La soi-disant “construction européenne” fait partie de ces illusions mortelles, de l’espoir dangereux de reconstruire une puissance “occidentale” perdue. Pourquoi la France – comme les autres pays d’ailleurs – ne semble que s’y perdre et rien y gagner ? Parce qu’elle méconnaît la réalité. L’Europe est divisée entre des états-nations construits précocement. Elle est et restera divisée encore longtemps, comme le montre le fonctionnement réel de l’UE : un cadre de négociation et d’opposition permanent, voulu par les USA parce qu’il les place en position d’arbitre et de leader. Coopérer, commercer, l’Union Européenne sait le faire (sauf quand – même sur ce terrain – elle sombre dans la logique des “sanctions” à l’encontre de son propre intérêt). Se disputer aussi. Construire un état et une nation, c’est une autre affaire. On ne manipule pas l’anthropologie comme cela.
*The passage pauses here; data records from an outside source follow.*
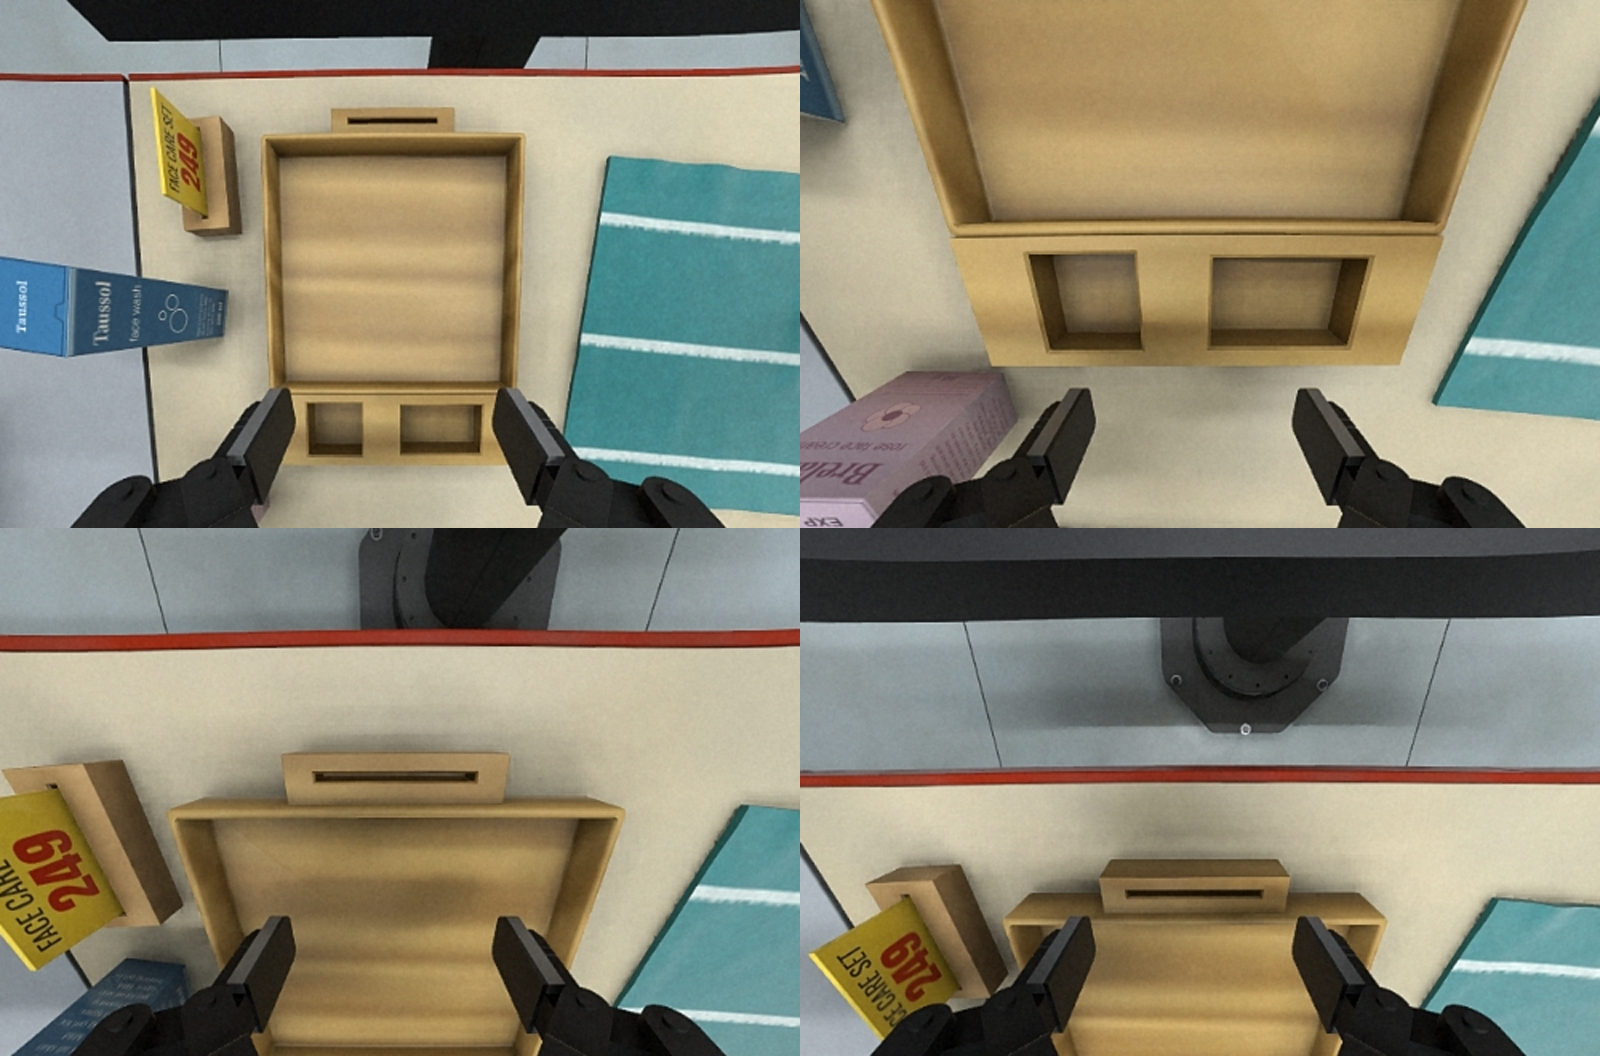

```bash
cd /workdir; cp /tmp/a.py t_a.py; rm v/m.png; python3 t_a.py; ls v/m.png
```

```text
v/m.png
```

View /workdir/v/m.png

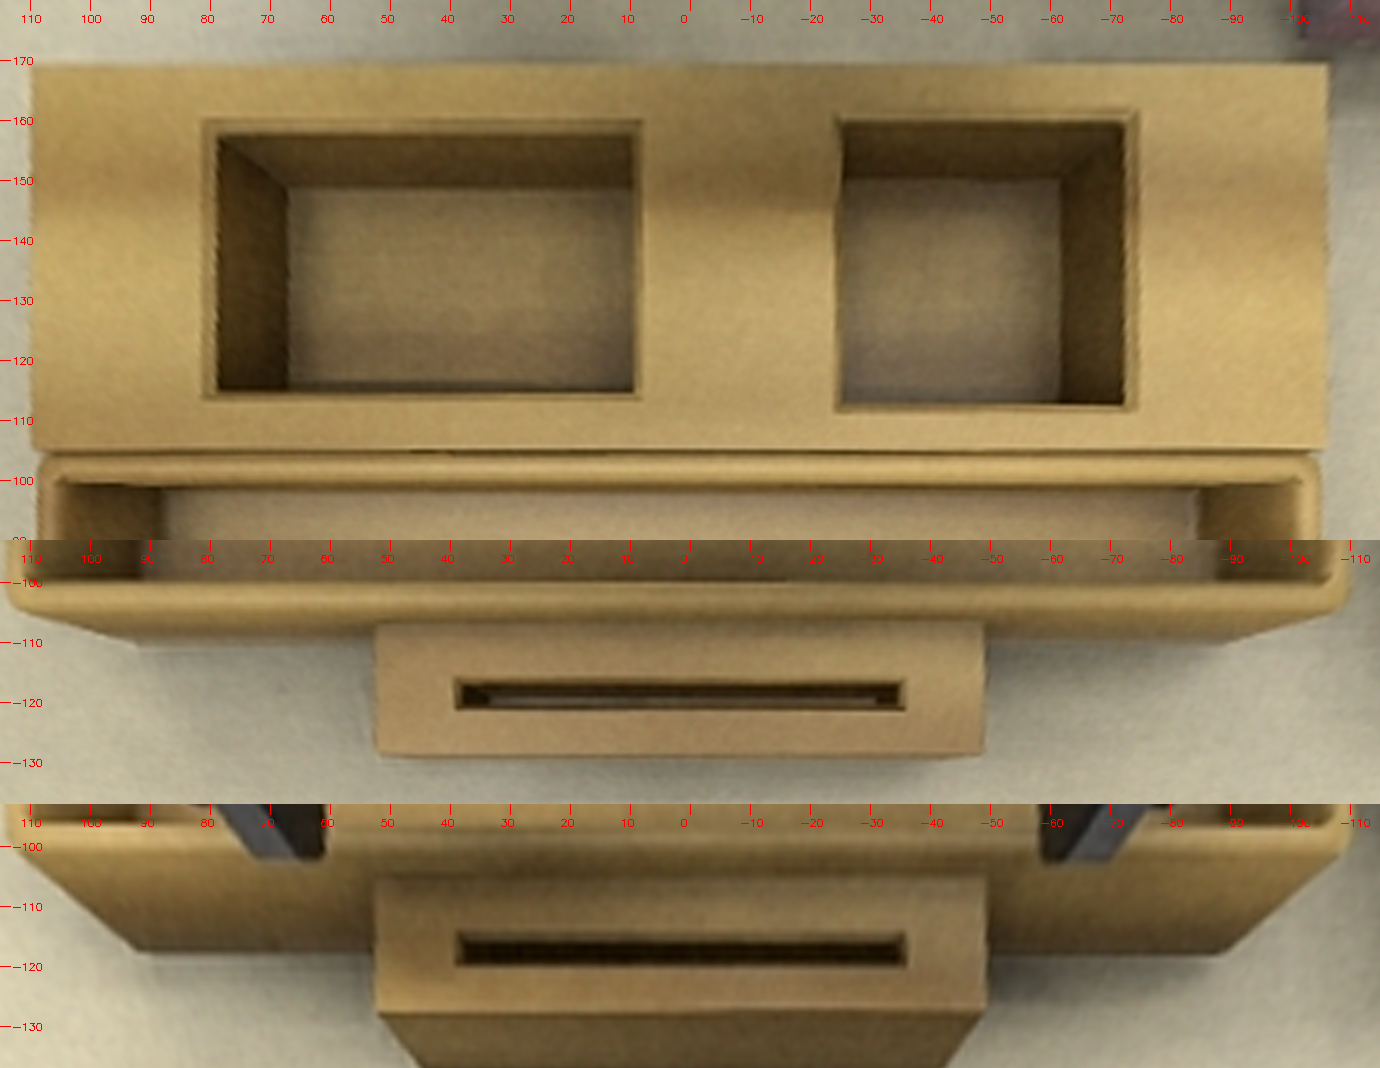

La France doit construire son avenir en tant que nation indépendante, car c’est ce qu’elle est. Elle doit assumer sa sécurité. Mais cela passe d’abord par la sortie des conflits inutiles et perdus d’avance et la reconstruction d’une capacité internationale de coopération, centrée sur le monde de demain, ouverte, pour le développement commun et la fraternité.